Но, может быть, он на то и надеялся, что она сумеет его остановить?..

Фриды в Ковеле не оказалось. Год высылки истек, и она уехала, не промедлив дня. Зато именно в Ковеле, спросив в грязной кофейне газеты, Пинхус обнаружил среди них возобновившееся «Знамя». И для него началась новая мука.

Каждое утро он прочитывал газету Крушевана от первой до последней строки, с болезненным сладострастием впитывая в себя весь источаемый ею яд ненависти, а затем раскрывал альманах «Бессарабец» и вглядывался в портрет, пытаясь совместить в одном человеке завораживающие темные глаза, подернутые меланхолической грустью, и кипящую злобу, смертоносной лавой стекающую со страниц газеты. Но совместить не удавалось. Перед Пинхусом было два Крушевана: один неистовствовал, но был невидим и потому недосягаем, а другой — молча смотрел печальными глазами из книги и был совсем беззащитен. И именно этого, беззащитного, надо было… убить!
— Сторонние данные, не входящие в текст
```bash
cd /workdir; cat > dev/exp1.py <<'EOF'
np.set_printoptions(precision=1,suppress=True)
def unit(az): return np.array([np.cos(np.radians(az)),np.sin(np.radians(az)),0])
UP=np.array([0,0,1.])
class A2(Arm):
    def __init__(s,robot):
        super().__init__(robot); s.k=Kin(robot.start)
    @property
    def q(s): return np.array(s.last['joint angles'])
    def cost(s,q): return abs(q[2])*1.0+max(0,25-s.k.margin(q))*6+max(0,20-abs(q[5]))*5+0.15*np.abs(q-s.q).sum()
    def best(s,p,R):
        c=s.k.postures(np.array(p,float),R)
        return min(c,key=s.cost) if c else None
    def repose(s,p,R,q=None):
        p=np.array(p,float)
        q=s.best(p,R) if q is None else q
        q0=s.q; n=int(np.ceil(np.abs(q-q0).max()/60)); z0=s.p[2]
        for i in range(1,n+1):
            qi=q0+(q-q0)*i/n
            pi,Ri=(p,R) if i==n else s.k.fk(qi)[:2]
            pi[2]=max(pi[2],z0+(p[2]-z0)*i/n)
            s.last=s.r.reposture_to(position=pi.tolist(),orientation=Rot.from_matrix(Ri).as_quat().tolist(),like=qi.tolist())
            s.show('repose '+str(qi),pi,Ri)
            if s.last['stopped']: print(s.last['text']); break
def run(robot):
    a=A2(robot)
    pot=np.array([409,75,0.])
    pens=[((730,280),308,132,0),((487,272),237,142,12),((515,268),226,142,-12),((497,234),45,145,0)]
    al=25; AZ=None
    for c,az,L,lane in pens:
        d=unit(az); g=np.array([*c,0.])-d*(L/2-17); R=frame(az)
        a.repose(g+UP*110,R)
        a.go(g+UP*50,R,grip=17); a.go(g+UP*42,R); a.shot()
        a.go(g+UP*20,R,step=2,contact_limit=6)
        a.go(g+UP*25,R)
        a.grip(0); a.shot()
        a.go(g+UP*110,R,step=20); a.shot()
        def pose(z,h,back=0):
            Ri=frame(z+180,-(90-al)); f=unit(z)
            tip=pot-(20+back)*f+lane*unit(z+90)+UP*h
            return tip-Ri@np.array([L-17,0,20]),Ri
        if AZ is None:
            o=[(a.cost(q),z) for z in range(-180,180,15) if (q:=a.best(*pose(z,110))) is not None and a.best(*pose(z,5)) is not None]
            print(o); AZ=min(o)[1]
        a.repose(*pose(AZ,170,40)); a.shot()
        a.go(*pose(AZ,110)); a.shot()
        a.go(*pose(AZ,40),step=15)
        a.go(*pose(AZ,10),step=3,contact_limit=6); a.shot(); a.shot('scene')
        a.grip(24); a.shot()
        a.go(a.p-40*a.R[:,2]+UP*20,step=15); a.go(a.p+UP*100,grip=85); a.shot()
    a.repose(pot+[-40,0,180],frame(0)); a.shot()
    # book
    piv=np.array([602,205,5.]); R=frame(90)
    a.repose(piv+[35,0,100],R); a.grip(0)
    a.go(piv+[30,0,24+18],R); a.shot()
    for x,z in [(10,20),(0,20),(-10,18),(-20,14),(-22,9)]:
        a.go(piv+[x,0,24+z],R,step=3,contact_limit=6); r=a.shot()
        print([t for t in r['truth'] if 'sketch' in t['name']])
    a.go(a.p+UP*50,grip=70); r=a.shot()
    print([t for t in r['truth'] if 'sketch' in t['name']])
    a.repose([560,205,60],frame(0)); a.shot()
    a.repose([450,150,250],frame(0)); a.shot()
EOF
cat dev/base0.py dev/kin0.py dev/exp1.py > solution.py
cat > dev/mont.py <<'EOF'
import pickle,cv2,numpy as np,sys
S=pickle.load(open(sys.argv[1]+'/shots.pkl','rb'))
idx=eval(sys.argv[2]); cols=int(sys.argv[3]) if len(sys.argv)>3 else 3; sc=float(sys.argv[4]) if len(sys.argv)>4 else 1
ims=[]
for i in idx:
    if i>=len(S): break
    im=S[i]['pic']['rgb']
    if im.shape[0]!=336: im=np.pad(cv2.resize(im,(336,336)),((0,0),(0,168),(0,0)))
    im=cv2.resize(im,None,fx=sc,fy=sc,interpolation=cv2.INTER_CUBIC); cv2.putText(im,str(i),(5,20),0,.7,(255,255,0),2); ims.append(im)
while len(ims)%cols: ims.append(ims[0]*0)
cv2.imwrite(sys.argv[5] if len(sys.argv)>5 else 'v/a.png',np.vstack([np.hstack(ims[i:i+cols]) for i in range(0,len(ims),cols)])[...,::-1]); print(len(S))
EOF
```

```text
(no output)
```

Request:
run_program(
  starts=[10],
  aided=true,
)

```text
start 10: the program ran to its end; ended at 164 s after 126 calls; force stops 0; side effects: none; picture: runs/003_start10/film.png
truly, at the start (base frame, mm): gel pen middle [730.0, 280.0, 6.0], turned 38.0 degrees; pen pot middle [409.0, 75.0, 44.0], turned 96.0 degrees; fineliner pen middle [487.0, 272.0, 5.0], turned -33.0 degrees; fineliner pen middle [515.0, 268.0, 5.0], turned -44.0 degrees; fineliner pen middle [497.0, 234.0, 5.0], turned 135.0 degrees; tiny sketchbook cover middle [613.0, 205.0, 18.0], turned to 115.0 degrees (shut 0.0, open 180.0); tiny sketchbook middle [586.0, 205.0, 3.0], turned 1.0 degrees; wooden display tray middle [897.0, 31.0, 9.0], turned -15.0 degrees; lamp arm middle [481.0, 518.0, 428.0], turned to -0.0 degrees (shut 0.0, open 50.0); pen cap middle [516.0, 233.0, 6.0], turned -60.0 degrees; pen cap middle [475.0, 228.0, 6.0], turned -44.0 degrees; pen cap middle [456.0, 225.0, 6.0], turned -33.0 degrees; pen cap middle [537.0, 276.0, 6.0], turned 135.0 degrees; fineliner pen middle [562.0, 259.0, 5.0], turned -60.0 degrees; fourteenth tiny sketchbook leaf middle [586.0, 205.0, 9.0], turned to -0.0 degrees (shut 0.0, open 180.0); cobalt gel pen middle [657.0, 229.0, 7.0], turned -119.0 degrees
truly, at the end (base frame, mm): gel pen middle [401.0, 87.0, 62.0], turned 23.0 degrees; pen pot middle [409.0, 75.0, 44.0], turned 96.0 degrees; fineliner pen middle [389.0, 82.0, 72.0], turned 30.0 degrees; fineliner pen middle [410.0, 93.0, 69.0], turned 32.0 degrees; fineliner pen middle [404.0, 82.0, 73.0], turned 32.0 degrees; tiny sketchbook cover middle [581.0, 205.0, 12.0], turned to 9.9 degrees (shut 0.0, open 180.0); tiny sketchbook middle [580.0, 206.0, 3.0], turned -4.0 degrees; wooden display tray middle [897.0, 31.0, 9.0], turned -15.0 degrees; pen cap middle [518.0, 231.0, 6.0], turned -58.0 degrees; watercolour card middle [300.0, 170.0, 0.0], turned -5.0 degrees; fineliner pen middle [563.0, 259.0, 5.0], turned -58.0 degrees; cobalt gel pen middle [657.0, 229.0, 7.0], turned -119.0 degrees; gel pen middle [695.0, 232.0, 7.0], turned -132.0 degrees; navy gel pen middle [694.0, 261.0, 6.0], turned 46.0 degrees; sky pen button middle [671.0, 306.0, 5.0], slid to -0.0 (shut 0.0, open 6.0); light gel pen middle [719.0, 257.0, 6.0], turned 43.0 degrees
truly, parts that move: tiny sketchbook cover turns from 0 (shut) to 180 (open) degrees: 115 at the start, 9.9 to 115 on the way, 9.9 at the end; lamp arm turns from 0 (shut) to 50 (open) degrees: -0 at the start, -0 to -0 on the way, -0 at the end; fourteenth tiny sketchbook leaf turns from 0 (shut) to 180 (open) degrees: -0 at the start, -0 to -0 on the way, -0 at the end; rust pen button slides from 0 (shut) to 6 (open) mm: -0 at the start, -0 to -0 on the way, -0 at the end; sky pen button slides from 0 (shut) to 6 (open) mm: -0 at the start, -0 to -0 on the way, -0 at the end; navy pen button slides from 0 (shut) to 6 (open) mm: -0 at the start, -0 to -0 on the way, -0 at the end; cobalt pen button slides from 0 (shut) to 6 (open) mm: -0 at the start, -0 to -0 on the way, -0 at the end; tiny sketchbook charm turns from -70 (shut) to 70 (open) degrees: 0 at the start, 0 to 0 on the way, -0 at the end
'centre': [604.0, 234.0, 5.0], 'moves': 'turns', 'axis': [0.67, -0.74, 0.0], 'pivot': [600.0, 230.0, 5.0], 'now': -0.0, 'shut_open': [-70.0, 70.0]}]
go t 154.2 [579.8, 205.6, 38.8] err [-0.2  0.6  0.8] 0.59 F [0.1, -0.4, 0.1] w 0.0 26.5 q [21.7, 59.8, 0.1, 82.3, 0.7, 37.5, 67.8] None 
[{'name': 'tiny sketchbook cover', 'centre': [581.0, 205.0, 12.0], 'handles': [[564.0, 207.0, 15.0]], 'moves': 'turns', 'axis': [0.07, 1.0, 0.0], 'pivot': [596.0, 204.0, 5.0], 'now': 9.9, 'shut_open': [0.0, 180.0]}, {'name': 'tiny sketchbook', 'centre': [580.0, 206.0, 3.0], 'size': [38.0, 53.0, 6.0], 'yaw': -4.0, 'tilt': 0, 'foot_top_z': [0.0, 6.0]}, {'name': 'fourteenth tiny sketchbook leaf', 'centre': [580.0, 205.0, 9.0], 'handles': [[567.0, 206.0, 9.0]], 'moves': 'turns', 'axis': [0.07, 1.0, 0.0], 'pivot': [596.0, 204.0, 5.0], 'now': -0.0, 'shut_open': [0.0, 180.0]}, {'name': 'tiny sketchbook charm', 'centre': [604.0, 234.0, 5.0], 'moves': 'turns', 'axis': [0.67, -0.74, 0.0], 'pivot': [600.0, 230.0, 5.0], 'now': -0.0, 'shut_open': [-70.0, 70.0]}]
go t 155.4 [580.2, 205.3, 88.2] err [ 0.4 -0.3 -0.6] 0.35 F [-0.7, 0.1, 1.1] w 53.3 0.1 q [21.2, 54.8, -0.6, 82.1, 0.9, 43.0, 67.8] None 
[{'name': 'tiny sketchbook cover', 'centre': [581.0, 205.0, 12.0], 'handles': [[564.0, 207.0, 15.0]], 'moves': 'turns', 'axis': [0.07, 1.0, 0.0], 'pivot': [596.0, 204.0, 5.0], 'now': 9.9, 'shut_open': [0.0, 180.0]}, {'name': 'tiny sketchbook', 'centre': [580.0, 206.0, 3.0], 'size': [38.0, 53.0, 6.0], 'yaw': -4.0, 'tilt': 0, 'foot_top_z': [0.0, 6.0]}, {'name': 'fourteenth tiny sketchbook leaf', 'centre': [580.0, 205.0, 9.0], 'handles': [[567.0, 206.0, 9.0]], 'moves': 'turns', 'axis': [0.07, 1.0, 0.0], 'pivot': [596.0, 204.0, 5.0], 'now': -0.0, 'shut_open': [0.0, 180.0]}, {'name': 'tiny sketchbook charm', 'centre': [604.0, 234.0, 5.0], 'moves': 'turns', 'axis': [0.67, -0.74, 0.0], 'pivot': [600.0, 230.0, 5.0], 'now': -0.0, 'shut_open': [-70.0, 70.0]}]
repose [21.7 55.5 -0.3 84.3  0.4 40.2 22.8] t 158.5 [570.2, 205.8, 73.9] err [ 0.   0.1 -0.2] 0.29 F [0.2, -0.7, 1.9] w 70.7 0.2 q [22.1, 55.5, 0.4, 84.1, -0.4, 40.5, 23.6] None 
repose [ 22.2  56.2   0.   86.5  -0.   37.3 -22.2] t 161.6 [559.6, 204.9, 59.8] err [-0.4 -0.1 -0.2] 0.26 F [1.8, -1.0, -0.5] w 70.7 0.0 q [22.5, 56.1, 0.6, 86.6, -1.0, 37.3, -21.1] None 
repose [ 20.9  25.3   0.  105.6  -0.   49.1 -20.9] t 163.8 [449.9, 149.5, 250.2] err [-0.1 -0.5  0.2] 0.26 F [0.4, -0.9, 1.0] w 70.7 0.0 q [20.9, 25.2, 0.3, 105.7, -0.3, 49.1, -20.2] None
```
Два не совмещающихся Крушевана рождали в самом Пинхусе два разных голоса, и они вели между собой нескончаемый спор.

«Нет, как это можно, напасть на безоружного человека», — говорил один голос, на что второй отвечал ядовито и зло:

«Ты просто разнюнился, сдрейфил и ищешь оправданий. Трус! Да, трус! Это главная черта твоего жалкого племени. Поэтому вас и топчут ногами, поэтому плюют вам в лицо, бьют и убивают, вышвыривают из окон ваших детей. Ты думал, что на это способны только звери. А они — люди, с нормальными человеческими реакциями. Просто они презирают трусов. Это вы не люди, а не они. Вы достойны презрения, вот они и презирают вас. А когда приходит охота — убивают!.. В Кишиневе шестьдесят тысяч евреев, это тысяч пятнадцать взрослых здоровых мужчин. И никакого сопротивления. „Знамя“, „Новое время“ кричат, что евреи тоже били погромщиков. Если бы так! Нет, они все трусы, и ты такой же, как все. Двинул раз полицейскому и вообразил себя Бар-Кохбой… О, да, будь у Крушевана физиономия гориллы, как у того полицейского, ты бы, пожалуй, не дрогнул. Велика храбрость — застрелить зверя!.. Но ты увидел осмысленный человеческий взгляд и разнюнился. Цыплячья душа! Где тебе поднять твою трусливую руку не на гориллу, а на человека, хотя ты и знаешь, что на его совести — муки и кровь твоих братьев… Нет, Пинхус, не тебе быть народным мстителем. Носом ты, Пинхус, не вышел, своим длинным еврейским носом!..»

Много раз мысленно Пинхус произносил подобные монологи, бичуя себя то презрением, то иронией и сарказмом, но что-то сопротивлялось внутри, и он не двигался с места. Пока однажды, перестав обличать и гневаться, он не сказал себе мягко, как обреченному: «Ну, ладно, хватит. Ты все равно не сможешь жить, если не сделаешь этого. Встань и иди».

И ему стало ясно, что отступиться от задуманного он не волен, потому что кто-то другой, более сильный и властный, посылает его.